I danni nelle saline nel territorio di Misiliscemi dopo l’esondazione del torrente Verderame. A Salinagrande, una delle più antiche nella storia di Trapani, rischia seriamente di fermarsi. Il suo proprietario, Stefano Terranova, ha lanciato un grido di allarme ed un appello alle istituzioni

Quella di Salinagrande è stata la prima salina della storia di Trapani. Le sue origini risalgono a prima del 1346. Praticamente c’è da sempre e manca pure di un formale atto di concessione da parte di un notaio come per le altre saline trapanesi. Insomma, le sue origini si perdono nella notte dei tempi, quando qui c’era un grande lago poi diventato un insieme di vasche dove “coltivare” il sale. Adesso questi sette e passa secoli di storia potrebbero perdersi per sempre perché la salina di Salinagrande rischia di interrompere le attività per i danni degli allagamenti dello scorso 13 ottobre a causa dell’esondazione del torrente Verderame.

Quest’anno a Salinagrande potrebbe infatti saltare la produzione visto che per mettere in produzione una salina ci vuole il tempo necessario per ottenere la giusta quantità di acqua marina concentrata, la famosa “acqua fatta”. Ma serve anche il tempo (senza pioggia) per pulire le vasche dal fango, un’operazione lunga e molto delicata visto che si va ad operare in un ambiente particolare come quello delle saline.

Tutto questo va a colpire un settore già messo a dura prova da un mercato globalizzato dove i margini di profitto sono molto ridotti. Non è più l’Ottocento. Ed il sale marino di Trapani, anche se è un prodotto unico di grande qualità, sarà anche chiamato l’oro bianco ma non rende chissà quali profitti. Quella dei salinai da sempre è una lotta per la sopravvivenza. Per di più lasciati sempre più soli.

E Stefano Terranova, proprio in questi giorni, dalla sua salina ancora sommersa dal fango ha lanciato un appello, chiamando in causa la visita del presidente della Regione Renato Schifani del 15 ottobre 2022, ricordando che questo evento non rappresenta un isolato caso nel tempo, poiché era già successo 19 anni prima nell’alluvione di Salinagrande del 2003. Stessa dinamica degli eventi di 4 mesi fa. Stesso drammatico epilogo.

Adesso, quasi vent’anni dopo, a Salinagrande Stefano Terranova è di nuovo bis e a capo dopo che in questi 19 anni si è completamente dedicato al ripristino della sua salina dopo l’alluvione del 2003. E adesso che era tutto perfetto, è successo di nuovo.
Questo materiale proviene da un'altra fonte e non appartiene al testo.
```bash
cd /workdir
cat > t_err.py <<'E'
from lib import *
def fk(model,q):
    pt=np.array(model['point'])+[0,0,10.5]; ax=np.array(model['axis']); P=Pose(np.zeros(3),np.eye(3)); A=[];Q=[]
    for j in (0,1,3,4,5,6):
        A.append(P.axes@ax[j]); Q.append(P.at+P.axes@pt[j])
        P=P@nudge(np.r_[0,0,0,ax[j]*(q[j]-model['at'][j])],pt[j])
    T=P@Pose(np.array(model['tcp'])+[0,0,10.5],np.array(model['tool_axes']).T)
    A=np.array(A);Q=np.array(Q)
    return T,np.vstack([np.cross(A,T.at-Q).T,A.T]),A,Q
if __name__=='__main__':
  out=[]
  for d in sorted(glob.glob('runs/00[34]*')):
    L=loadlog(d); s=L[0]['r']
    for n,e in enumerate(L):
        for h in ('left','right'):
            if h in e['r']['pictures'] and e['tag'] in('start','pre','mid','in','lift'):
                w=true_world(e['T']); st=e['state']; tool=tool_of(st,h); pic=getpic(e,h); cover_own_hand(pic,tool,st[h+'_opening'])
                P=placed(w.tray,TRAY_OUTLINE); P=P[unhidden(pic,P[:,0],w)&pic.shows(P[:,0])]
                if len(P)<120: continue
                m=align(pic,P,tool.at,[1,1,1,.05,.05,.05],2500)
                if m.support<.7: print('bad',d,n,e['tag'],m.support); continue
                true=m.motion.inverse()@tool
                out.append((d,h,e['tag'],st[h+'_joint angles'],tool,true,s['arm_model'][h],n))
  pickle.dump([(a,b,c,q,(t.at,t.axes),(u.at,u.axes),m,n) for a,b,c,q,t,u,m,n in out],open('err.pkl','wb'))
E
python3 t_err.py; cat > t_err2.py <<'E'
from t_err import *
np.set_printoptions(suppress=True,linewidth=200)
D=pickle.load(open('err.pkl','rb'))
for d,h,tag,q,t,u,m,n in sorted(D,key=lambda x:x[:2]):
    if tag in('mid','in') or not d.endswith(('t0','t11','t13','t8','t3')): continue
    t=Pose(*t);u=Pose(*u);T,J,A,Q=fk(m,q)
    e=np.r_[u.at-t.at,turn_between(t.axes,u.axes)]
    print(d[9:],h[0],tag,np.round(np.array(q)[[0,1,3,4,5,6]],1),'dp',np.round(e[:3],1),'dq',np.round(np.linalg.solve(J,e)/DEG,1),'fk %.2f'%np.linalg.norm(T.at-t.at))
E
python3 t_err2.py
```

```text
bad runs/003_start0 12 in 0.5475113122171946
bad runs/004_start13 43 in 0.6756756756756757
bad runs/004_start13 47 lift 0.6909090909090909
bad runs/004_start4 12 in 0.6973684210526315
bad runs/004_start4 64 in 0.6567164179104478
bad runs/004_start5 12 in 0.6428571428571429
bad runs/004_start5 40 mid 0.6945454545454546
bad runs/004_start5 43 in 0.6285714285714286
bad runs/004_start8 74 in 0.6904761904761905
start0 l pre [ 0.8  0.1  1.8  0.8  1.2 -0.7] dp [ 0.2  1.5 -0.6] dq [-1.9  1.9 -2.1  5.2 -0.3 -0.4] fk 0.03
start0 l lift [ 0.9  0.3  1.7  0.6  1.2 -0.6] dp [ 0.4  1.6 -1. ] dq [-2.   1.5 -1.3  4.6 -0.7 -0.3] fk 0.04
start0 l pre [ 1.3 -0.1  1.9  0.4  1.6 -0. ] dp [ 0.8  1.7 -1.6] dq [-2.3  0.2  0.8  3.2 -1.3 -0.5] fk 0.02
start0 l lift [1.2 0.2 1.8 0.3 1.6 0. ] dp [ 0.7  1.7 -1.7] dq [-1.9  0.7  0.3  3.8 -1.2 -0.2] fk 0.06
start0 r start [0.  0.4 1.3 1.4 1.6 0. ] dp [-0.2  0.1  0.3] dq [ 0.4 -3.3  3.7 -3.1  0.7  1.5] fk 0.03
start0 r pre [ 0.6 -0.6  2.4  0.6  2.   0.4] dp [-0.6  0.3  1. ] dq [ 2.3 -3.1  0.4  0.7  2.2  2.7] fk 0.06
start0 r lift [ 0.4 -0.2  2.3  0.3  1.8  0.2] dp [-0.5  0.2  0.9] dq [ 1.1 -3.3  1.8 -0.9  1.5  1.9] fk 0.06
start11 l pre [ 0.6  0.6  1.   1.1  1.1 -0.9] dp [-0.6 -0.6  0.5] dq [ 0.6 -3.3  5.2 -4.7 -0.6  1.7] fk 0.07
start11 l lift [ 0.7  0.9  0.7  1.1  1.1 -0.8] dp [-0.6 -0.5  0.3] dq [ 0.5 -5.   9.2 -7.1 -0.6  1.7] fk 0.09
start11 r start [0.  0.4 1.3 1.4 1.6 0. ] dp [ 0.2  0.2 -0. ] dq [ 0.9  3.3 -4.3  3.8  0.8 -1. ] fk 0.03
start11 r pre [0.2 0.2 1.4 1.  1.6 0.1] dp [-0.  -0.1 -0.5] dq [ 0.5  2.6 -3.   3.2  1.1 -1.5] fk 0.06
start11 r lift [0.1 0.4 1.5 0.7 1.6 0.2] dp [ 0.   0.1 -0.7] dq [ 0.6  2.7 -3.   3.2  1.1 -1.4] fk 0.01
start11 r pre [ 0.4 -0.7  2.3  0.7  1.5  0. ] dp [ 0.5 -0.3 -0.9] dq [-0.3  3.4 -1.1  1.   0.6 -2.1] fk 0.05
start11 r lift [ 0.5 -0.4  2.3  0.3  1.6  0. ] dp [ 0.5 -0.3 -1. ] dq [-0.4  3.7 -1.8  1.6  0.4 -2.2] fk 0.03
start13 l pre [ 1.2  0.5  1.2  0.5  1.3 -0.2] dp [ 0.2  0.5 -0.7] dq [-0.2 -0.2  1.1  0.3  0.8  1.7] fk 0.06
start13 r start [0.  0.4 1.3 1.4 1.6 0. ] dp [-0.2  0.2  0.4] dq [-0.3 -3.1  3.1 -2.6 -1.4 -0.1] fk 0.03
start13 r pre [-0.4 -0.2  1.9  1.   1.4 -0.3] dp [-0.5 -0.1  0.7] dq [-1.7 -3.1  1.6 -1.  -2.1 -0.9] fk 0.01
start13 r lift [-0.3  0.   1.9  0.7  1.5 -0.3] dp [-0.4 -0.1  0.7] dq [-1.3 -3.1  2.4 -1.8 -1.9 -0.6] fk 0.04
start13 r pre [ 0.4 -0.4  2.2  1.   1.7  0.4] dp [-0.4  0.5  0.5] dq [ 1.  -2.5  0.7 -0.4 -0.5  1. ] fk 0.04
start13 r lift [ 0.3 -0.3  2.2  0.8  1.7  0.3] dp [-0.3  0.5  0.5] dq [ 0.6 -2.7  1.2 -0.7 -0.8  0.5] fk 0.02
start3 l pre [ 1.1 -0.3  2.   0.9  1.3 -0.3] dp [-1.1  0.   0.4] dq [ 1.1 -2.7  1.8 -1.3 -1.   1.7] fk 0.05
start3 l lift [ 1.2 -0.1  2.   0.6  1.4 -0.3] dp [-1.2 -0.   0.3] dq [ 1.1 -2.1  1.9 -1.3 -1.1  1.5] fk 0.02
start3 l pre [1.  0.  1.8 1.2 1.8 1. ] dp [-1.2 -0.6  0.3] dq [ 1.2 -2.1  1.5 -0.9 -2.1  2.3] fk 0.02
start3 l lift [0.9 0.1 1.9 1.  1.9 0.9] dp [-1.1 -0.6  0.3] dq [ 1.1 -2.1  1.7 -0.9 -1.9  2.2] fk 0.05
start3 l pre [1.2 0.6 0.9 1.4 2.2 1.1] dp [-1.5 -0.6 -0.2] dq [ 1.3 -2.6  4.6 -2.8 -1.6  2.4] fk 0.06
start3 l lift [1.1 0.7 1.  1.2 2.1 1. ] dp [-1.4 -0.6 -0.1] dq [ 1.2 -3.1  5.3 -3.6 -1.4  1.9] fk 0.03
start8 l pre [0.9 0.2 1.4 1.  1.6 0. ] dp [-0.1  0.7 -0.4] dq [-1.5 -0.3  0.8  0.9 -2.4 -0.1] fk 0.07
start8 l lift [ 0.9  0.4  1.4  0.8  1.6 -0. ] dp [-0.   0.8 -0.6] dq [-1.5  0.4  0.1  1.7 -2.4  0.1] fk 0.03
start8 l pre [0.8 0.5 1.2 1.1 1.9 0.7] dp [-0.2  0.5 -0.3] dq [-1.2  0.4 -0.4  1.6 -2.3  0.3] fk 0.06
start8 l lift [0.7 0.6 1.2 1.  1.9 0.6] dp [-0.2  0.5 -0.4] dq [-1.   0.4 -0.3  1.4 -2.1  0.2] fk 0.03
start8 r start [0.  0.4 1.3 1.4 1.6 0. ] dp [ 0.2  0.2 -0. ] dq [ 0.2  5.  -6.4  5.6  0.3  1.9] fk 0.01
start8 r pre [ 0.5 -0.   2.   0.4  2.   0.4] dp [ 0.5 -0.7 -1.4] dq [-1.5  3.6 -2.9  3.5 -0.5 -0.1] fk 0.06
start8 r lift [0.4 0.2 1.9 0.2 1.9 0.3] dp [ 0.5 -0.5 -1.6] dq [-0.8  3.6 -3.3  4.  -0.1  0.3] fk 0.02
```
Solo che allora aveva 30 anni – ha ricordato in un post sui sociale – adesso ne ha 50 “ed i soldi sono finiti”. Ed a distanza di 4 mesi non c’è stata alcuna dichiarazione di “calamità naturale” da parte della Regione, il che avrebbe fatto partire i ristori, ma solo lo stato di crisi che ha permesso di fare alcuni interventi come la pulizia del torrente Verderame nel punto in cui ha tracimato.

Una manutenzione che, come rimarcato dallo stesso Terranova, andava fatta prima, come intervento ordinario e non come un fatto straordinario dopo che ci sono stati ingenti danni. “Hanno messo la toppa nella barca dopo che è affondata – ha tuonato Terranova – dopo che le persone hanno perso tutto a seguito del disastro del 13 ottobre 2022. Invece di eseguire le manutenzioni ordinarie del canale Verderame in questi anni passati – ha continuato – hanno utilizzato i soldi, che potevano essere tranquillamente utilizzati per i ristori della popolazione e delle aziende che hanno avuto danni, per fare quello che non hanno fatto in questi 19 anni”.

Terranova ha quindi ricordato la visita del presidente della Regione Schifani del 15 ottobre 2022 assieme al capo della Protezione Civile Salvo Cocina e tutte le altri grandi cariche politiche e istituzionali, che sono state nella salina Salinagrande a rendersi conto dell’accaduto. Sembrava che tutti avessero capito la gravità della situazione. Ma quattro mesi dopo Stefano Terranova ha constatato come, purtroppo, a tutte le rassicurazioni fatte non sono seguiti dai fatti”.